The coroner enlisted Hamer for help in controlling the
"circus-like atmosphere", and got people away from the car.
The posse towed the Ford, with the dead bodies still inside,
to the Conger Furniture Store & Funeral Parlor in downtown Arcadia,
Louisiana. Barrow had been shot in the head by a .35 Remington Model 8.
Preliminary embalming was done by Bailey in a small preparation room in the
back of the furniture store, as it was common for furniture stores and
undertakers to share the same space. The
population of the northwest Louisiana town reportedly swelled from 2,000 to
12,000 within hours. Curious throngs arrived by train, horseback, buggy, and
plane. Beer normally sold for 15 cents a bottle but it jumped to 25 cents, and
sandwiches quickly sold out. Henry
Barrow identified his son's body, then sat weeping in a rocking chair in the
furniture section.
H.D. Darby was an undertaker at the McClure Funeral Parlor
and Sophia Stone was a home demonstration agent, both from nearby Ruston. Both
of them came to Arcadia to identify the bodies because the Barrow gang had
kidnapped them in 1933. Parker reportedly had laughed when she discovered that
Darby was an undertaker. She remarked that maybe someday he would be working on
her; Darby did assist Bailey in the embalming.
Funeral and burial
Bonnie Parker's grave,
inscribed: "As the flowers are all made sweeter by the sunshine and the
dew, so this old world is made brighter by the lives of folks like you."

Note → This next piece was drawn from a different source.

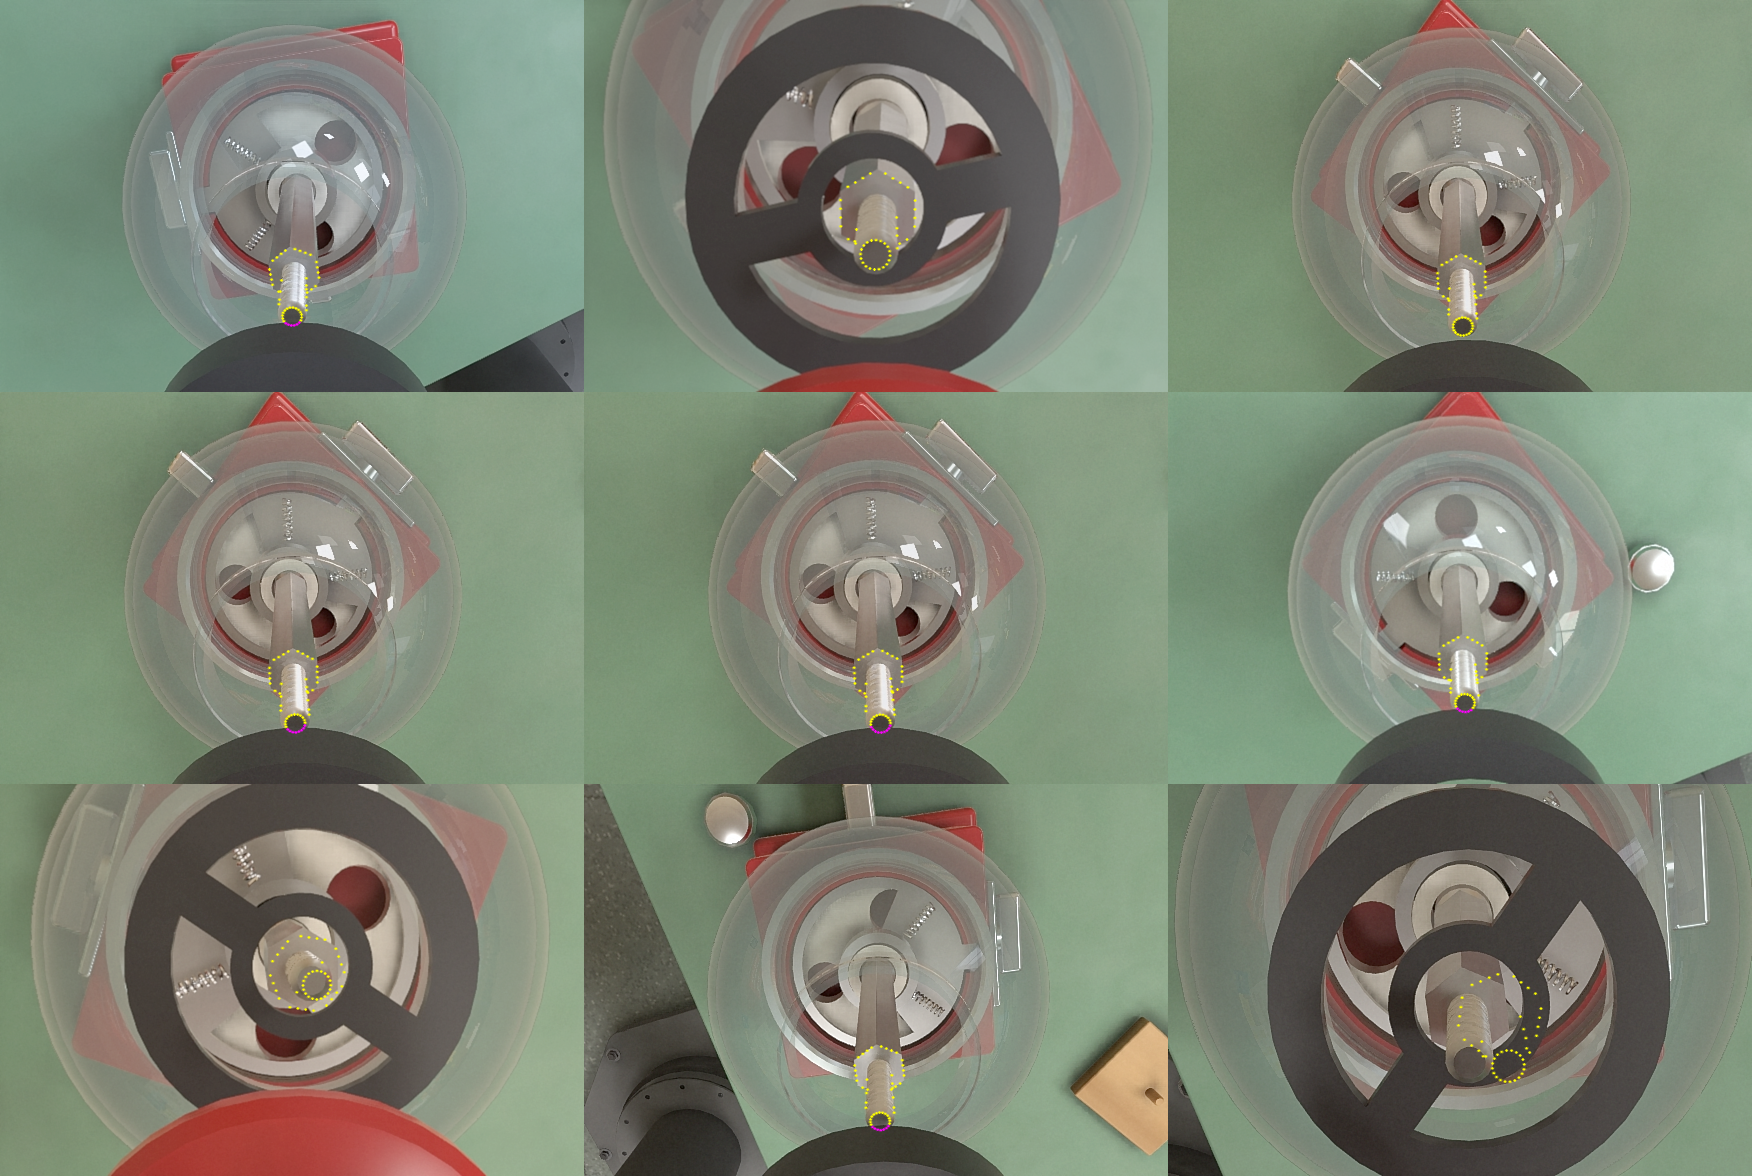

Bonnie and Clyde wished to be buried side by side, but the
Parker family would not allow it. Her mother wanted to grant her final wish to
be brought home, but the mobs surrounding the Parker house made that
impossible. More than 20,000 attended
Parker's funeral, and her family had difficulty reaching her gravesite. Parker's services were held on May 26. Dr. Allen Campbell recalled that flowers came
from everywhere, including some with cards allegedly from Pretty Boy Floyd and
John Dillinger. The largest floral
tribute was sent by a group of Dallas city newsboys; the sudden end of Bonnie
and Clyde sold 500,000 newspapers in Dallas alone. Parker was buried in the Fishtrap Cemetery,
although she was moved in 1945 to the new Crown Hill Cemetery in Dallas.
Thousands of people gathered outside both Dallas funeral
homes, hoping for a chance to view the bodies. Barrow's private funeral was
held at sunset on May 25. He was buried
in Western Heights Cemetery in Dallas, next to his brother Marvin. The Barrow
brothers share a single granite marker with their names on it and an epitaph
selected by Clyde: "Gone but not forgotten."
The bullet-riddled Ford and the shirt that Barrow was
wearing have been in the casino of Whiskey Pete's in Primm, Nevada since 2011;
previously, they were on display before that at the Primm Valley Resort and Casino.
The American National Insurance Company
of Galveston, Texas paid the insurance policies in full on Barrow and Parker.
Since then, the policy of payouts has changed to exclude payouts in cases of
deaths caused by any criminal act by the insured.
The six men of the posse were each to receive a one-sixth
share of the reward money, and Dallas Sheriff Schmid had promised Hinton that
this would total some $26,000, but most of the organizations that had pledged
reward funds suddenly reneged on their pledges. In the end, each lawman earned
$200.23 for his efforts and collected memorabilia.
Clyde and Buck
Barrow's grave, inscribed: "Gone but not forgotten"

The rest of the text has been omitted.